Reportedly, a significant portion of the $21-million capital raise was composed of small checks. 

That’s right. We did have some bigger $2-million to $3-million investments, but we didn’t turn down the $10,000 to $15,000 checks. The way I’ve always liked to raise money for my fund is that I don’t turn people away for smaller checks. I believe in my ability to compound and grow their investment. My view is if you get somebody in the door for something small, you can prove yourself and they’ll likely write a bigger check later.

Becoming the first U.S. company on the TSX is an admirable achievement, but you’ve been reserved when speaking about the feat. Why?

It’s not a magic bullet. It’s not like we’re on a bigger exchange and everything is just going to work. We have to continue the strong execution we delivered for the past four quarters or so. And if that happens, logic would say if a larger audience of investors can access our stock because we’re on the TSX, then we won’t be like the tree that fell in the woods that no one heard.

That being said, the combination of uplisting and the recent rescheduling news increased our trading volume by more than 400 percent with bid-ask spreads narrowing. We also have gotten numerous inbounds from larger institutional investors since our uplisting.

What do growth and mergers and acquisitions (M&A) look like in the coming year?

We feel great and believe we don’t need to do any M&A transactions right now. We have best-in-class revenue growth and an excellent lineup of states with a lot more growth in front of us. In my experience, the best way to get great deals is to not need any deals. That’s how some of these other opportunities are going to fall into our lap.

In New Jersey, Governor [Phil] Murphy just signed a bill that opens the door to us owning substantial stakes in up to seven additional dispensaries. We are in active discussion with several operators. We can even have franchise arrangements where these dispensaries would open under our The Apothecarium banner, which is exciting for us.

We also want to go deeper in Michigan. We can buy distressed dispensaries and then bring in the labor model and the product brands and absorb costs into our state-level infrastructure and drive real cash flow and profitability there.

We’re looking to enter additional states as well. TerrAscend’s model is to go deep, not wide, so we’re only in five states today. When we look at this wide-open map, we see a ton of opportunity to find great assets at distressed prices. This is in contrast to a lot of our competitors who overpaid early on for subprime assets and now are carrying debt from those deals. We’re also hearing from the mom-and-pop operators selling their assets that our TSX listing is attractive to them.

What are your thoughts about the recent news cannabis could be rescheduled? Is this something to get excited about, or should we be skeptical?

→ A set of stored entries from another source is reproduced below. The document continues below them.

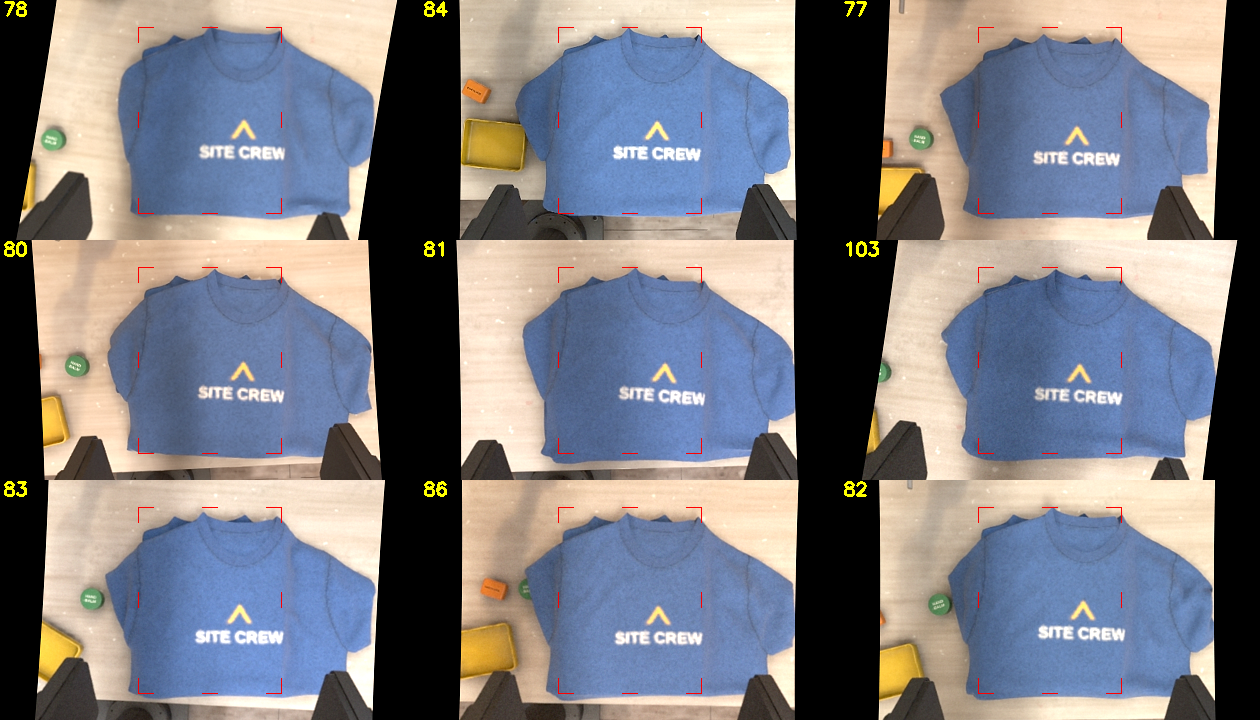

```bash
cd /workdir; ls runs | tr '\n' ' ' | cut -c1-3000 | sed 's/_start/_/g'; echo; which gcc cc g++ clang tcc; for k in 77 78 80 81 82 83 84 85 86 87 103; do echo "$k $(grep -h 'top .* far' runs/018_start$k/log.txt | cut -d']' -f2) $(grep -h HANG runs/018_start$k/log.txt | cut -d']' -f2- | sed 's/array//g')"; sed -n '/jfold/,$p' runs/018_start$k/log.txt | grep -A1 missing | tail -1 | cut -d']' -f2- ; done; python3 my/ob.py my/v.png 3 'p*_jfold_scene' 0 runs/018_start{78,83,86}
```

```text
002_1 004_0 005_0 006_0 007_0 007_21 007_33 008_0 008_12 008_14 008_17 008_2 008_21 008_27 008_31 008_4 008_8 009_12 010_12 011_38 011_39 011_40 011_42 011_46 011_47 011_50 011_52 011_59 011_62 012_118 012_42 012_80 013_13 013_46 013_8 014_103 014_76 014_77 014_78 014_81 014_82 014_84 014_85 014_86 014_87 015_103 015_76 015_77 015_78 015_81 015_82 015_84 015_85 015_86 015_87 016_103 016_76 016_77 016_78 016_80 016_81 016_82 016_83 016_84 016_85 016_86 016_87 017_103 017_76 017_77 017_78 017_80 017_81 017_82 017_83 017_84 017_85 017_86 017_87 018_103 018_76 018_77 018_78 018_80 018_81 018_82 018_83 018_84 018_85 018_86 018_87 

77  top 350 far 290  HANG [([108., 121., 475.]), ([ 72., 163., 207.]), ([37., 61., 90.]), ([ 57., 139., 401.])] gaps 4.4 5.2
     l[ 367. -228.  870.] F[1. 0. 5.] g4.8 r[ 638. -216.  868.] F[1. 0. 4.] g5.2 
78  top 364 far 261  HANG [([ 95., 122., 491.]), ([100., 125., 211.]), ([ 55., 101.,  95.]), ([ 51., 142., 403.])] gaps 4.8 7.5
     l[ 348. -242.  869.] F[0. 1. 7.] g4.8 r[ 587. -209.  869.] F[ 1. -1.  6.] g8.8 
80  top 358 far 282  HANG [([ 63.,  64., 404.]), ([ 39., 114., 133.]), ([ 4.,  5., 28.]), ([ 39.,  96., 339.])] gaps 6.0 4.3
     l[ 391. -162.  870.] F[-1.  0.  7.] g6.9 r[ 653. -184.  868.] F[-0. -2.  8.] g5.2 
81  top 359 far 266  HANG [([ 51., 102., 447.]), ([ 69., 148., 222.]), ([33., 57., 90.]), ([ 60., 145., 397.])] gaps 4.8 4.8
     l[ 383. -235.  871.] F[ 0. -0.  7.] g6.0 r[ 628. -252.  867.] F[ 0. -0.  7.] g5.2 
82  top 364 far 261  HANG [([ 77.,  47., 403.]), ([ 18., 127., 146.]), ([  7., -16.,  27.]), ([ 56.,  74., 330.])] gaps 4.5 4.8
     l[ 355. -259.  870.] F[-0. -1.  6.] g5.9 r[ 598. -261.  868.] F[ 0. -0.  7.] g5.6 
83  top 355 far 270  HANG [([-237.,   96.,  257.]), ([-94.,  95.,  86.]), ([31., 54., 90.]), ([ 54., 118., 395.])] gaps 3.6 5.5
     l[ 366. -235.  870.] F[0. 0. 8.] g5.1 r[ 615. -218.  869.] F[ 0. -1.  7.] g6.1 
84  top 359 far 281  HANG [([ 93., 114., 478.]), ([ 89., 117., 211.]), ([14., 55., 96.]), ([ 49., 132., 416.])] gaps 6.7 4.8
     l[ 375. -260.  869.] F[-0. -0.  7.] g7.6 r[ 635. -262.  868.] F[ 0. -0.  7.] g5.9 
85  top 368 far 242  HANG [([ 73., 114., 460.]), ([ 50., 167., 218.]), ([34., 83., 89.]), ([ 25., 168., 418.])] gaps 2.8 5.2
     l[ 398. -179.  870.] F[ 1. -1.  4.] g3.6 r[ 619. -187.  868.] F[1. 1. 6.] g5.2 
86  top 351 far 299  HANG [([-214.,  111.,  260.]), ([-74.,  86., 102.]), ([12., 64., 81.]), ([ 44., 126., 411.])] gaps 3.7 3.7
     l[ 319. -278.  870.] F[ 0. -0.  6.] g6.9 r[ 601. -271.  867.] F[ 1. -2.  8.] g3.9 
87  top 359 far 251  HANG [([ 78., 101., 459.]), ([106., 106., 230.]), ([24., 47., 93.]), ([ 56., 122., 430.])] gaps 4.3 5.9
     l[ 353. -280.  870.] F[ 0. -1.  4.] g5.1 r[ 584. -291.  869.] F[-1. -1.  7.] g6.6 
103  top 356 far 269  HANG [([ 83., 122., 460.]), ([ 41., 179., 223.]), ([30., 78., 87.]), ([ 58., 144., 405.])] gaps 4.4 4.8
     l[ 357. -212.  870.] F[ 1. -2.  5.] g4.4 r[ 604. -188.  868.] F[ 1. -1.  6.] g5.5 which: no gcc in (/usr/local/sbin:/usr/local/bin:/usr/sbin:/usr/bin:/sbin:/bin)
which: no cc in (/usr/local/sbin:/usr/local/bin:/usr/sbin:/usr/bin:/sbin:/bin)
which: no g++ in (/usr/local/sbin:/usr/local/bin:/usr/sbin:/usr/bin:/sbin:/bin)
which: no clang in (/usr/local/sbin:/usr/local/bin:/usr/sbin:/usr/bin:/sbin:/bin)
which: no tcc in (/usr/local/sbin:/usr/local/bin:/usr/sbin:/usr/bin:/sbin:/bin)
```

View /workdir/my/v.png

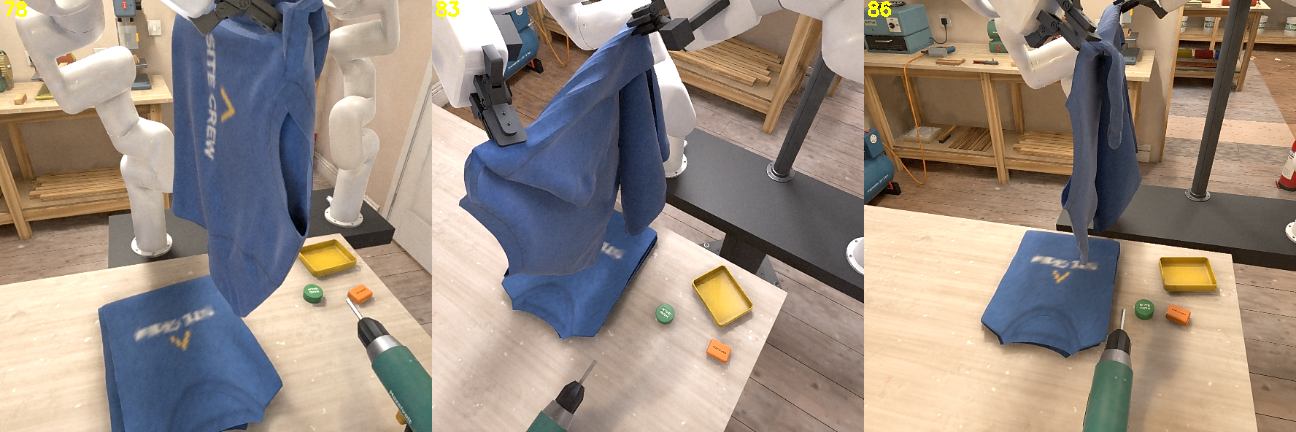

I think it’s huge. We don’t know all the details, but it could be a really important moment for this industry. Going to Schedule III would eliminate 280E, which would mean cannabis businesses would be taxed like every other business in the U.S. For context, this alone would put more than $40 million back on our balance sheet if enacted for 2024.

At this point, we’re all a little traumatized from getting our hopes up around anything relating to the federal government. It’s a little like in [the comics], when Charlie Brown tries to kick the football but Lucy keeps pulling it away. Call me crazy, but I actually have faith we can kick the ball this time.